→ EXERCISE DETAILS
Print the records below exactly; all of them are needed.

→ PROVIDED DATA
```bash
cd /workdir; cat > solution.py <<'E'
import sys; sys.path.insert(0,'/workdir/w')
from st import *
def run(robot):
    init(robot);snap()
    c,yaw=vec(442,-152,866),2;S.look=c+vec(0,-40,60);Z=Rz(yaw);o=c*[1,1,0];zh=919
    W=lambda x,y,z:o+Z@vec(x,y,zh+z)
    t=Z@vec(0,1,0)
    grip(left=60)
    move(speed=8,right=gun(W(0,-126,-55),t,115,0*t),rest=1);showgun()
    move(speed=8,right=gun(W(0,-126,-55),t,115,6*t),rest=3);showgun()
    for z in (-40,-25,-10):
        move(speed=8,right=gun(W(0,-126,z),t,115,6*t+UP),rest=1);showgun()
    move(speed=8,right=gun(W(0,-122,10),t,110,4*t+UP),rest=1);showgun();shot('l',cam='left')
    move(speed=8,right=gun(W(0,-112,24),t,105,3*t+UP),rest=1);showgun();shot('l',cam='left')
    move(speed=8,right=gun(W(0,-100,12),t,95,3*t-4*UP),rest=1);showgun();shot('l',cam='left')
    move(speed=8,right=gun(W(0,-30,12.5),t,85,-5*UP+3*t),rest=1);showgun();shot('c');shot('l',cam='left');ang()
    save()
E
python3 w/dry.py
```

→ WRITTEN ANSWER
```bash
cd /workdir; cat > solution.py <<'E'
import sys; sys.path.insert(0,'/workdir/w')
from st import *
def run(robot):
    init(robot);snap()
    c,yaw=vec(442,-152,866),2;S.look=c+vec(0,-40,60);Z=Rz(yaw);o=c*[1,1,0];zh=919
    W=lambda x,y,z:o+Z@vec(x,y,zh+z)
    t=Z@vec(0,1,0)
    grip(left=60)
    move(speed=8,right=gun(W(0,-126,-55),t,115,0*t),rest=1);showgun()
    move(speed=8,right=gun(W(0,-126,-55),t,115,6*t),rest=3);showgun()
    for z in (-40,-25,-10):
        move(speed=8,right=gun(W(0,-126,z),t,115,6*t+UP),rest=1);showgun()
    move(speed=8,right=gun(W(0,-122,10),t,110,4*t+UP),rest=1);showgun();shot('l',cam='left')
    move(speed=8,right=gun(W(0,-112,24),t,105,3*t+UP),rest=1);showgun();shot('l',cam='left')
    move(speed=8,right=gun(W(0,-100,12),t,95,3*t-4*UP),rest=1);showgun();shot('l',cam='left')
    move(speed=8,right=gun(W(0,-30,12.5),t,85,-5*UP+3*t),rest=1);showgun();shot('c');shot('l',cam='left');ang()
    save()
E
python3 w/dry.py
```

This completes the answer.